There are 2.65 million unemployed people in Britain. 1.7 million people are on the waiting list for social housing, while 2 million say they struggle to pay their rent or mortgage. I would not be the first person to point out that a mass programme of house-building would go some way to alleviate the unemployment problem. However, what if we made this a real ‘something for something’ project? What if people built their own homes?

Hear me out. The government sets up a public company to build a housing development. They provide the land, there’s plenty of it. If we run short we can always repeal a few of those Enclosure Acts as Peter Lazenby suggests. Then, you hire the usual medley of skilled labour; electricians, plumbers, carpenters etc. Finally, instead of searching round for the low-skilled labour which is part of any large scale construction project, you invite local people on JSA to apply. To be clear, these will be jobs paying at least the national minimum wage. The added draw is, you won’t just be lugging bricks around to build a home, you’ll be doing it to build your home. Every person who switches from JSA to working for the company, and stays in that job for the length of the build, is guaranteed a place in the completed development.

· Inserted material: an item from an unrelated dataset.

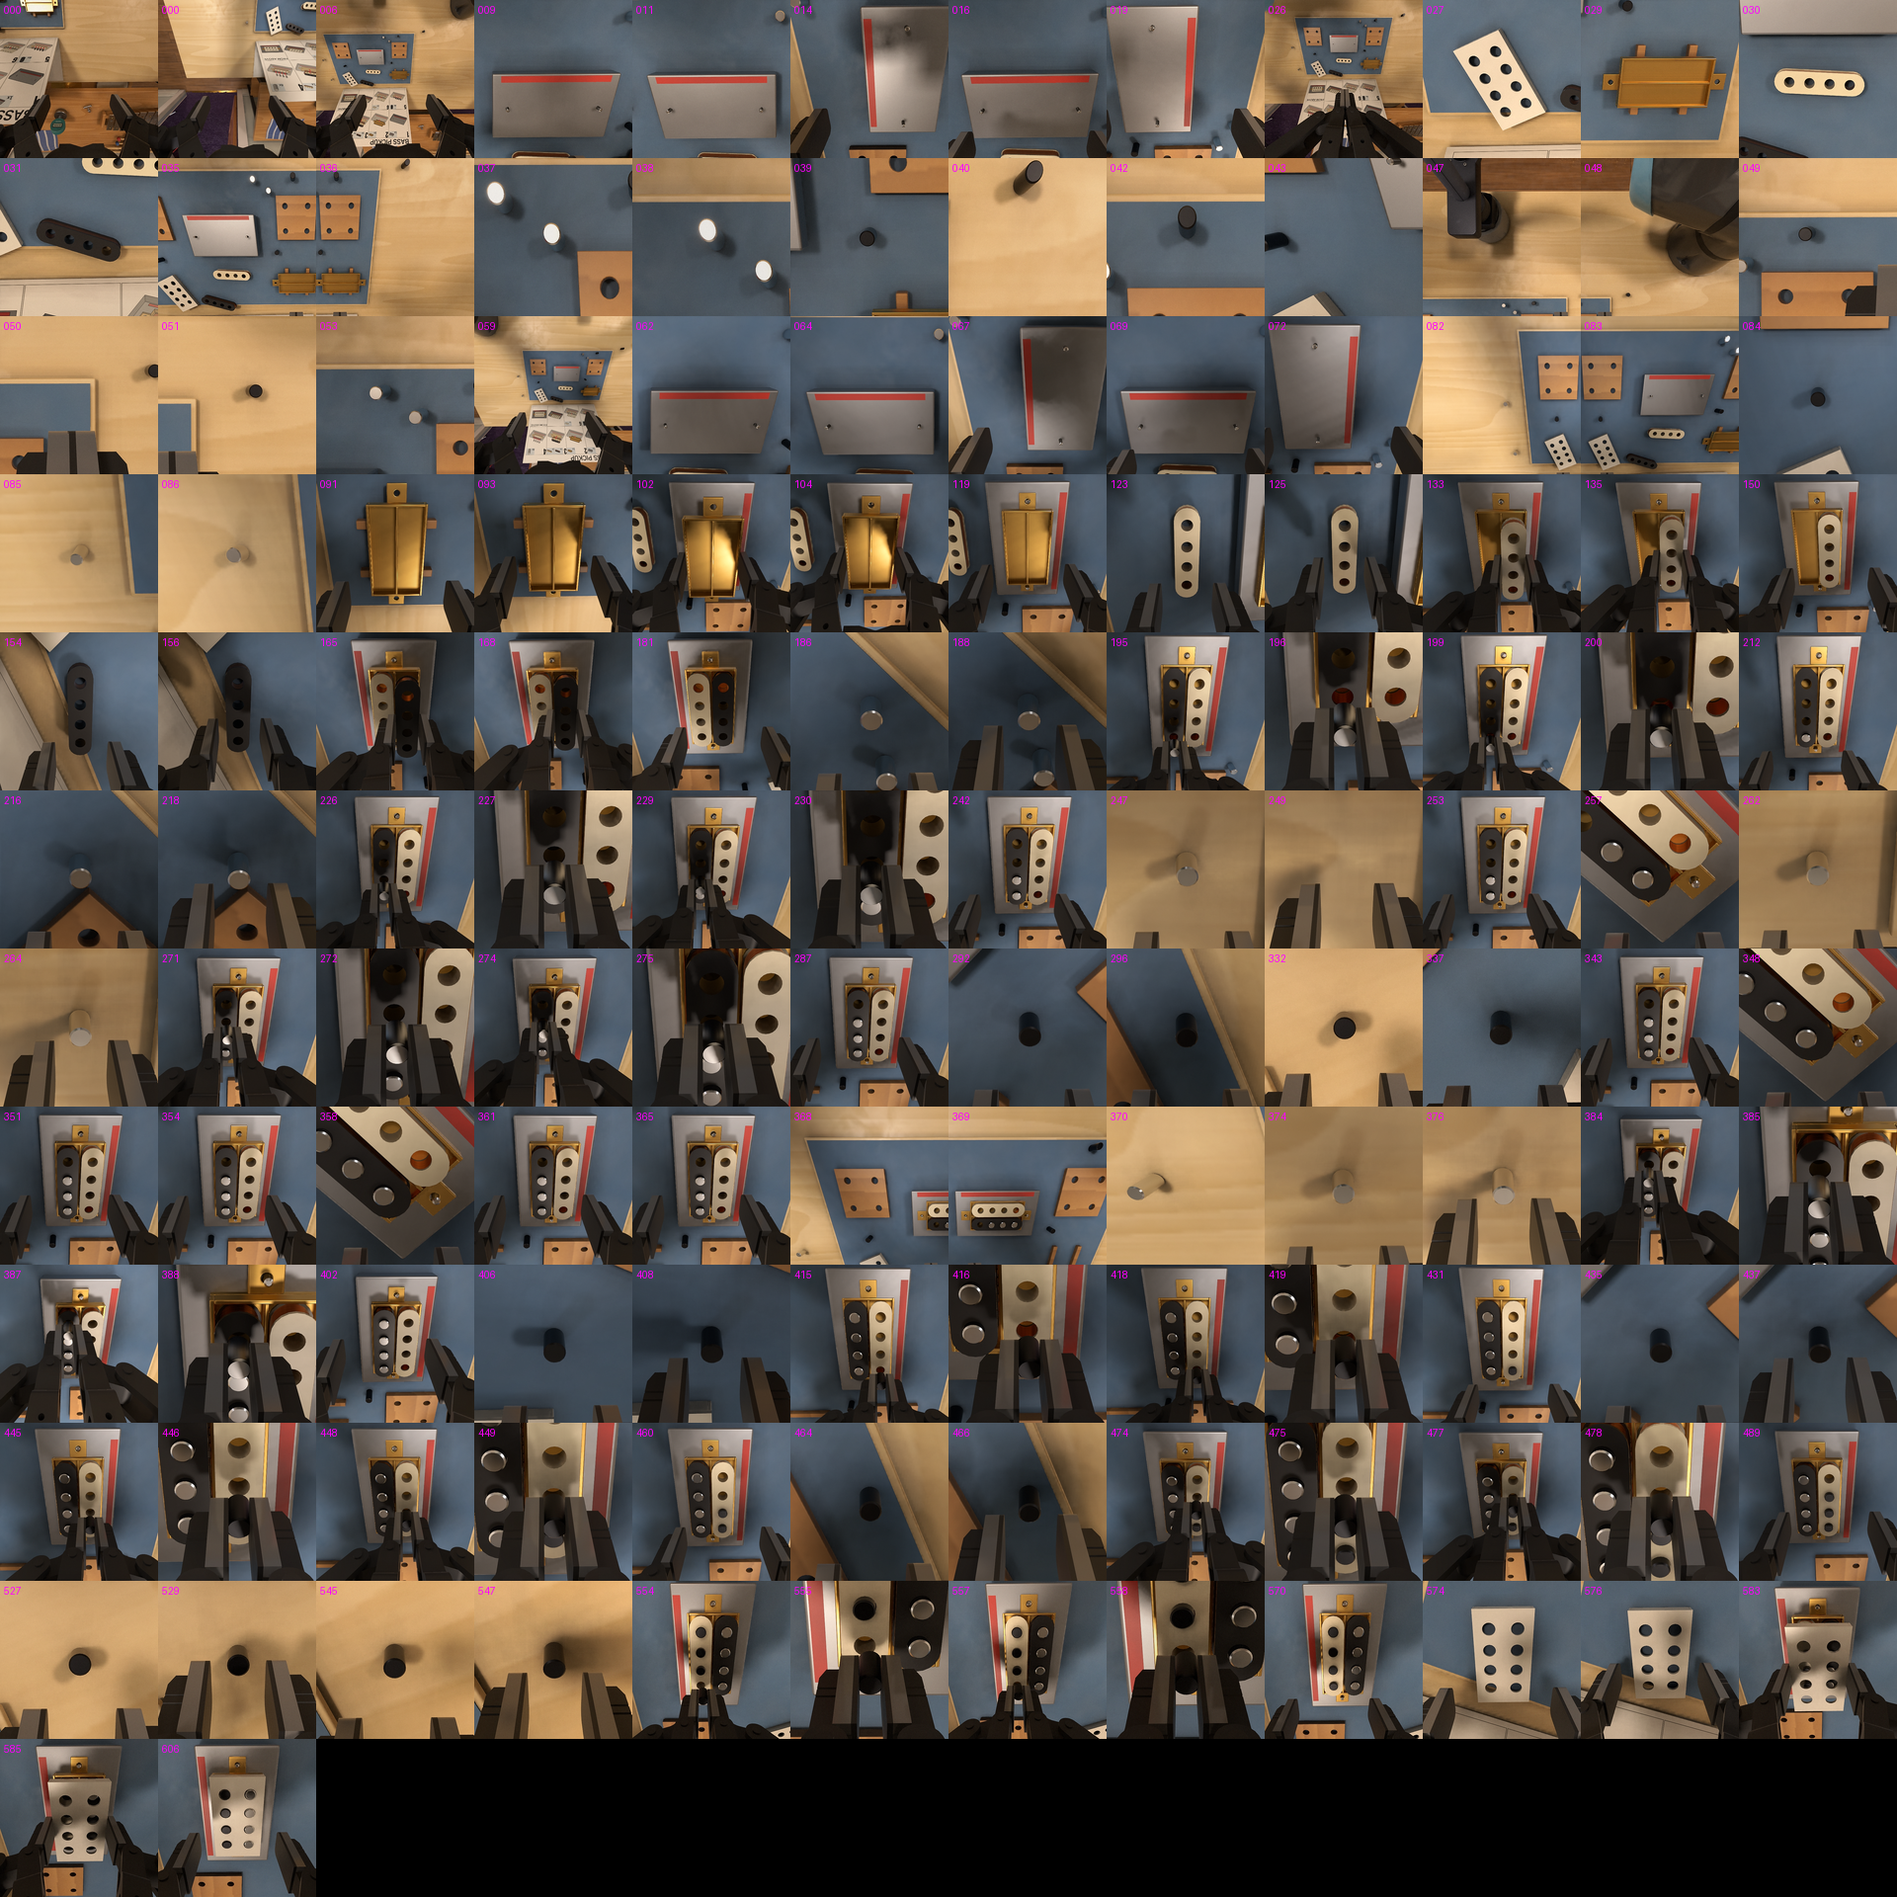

We can go even further, and nick an idea from Henry Ford. We could allow someone to contribute a portion of their gross income towards a shared ownership scheme for their property. They would not pay tax or national insurance upon this contribution, boosting it further. Since these people would essentially be deferring their wages, the up-front costs of employing them would be even lower.

Think about what this would create. At the end of the build, you would have dozens of people who had worked together now living in the same community. You would already have the social bonds that come from collective enterprise. In addition, no individual is going to tolerate vandalism to what they themselves built. You would have that sense of ownership, that sense of cohesion right from the beginning. When looking for new opportunities, people would have a proven track record of work and achievement, but they would also have those informal networks through which opportunities so often travel.

The old cry goes up, ‘where’s the money going to come from?’ The net salary for someone on the minimum wage working the standard 37.5hr week is £10,424. JSA annually is £3,692, so these are indeed significant increases. However, you could employ every one of those 2.65 million unemployed for two years for the projected cost of HS2. Further, the money spent would be offset by that saved over the longer term as the housing benefit bill fell and rents produced an income stream, to say nothing of previously jobless people going on to further employment. At the last, you have an asset: hundreds of thousands of new homes to house the people of Britain.

If you’re a conservative, love it because it rewards those who work. If you’re a socialist, love it because it is infrastructure investment by the interventionist state. And if you’re a woolly liberal, love it for those bonds of community it creates. Let’s have the Brick Society.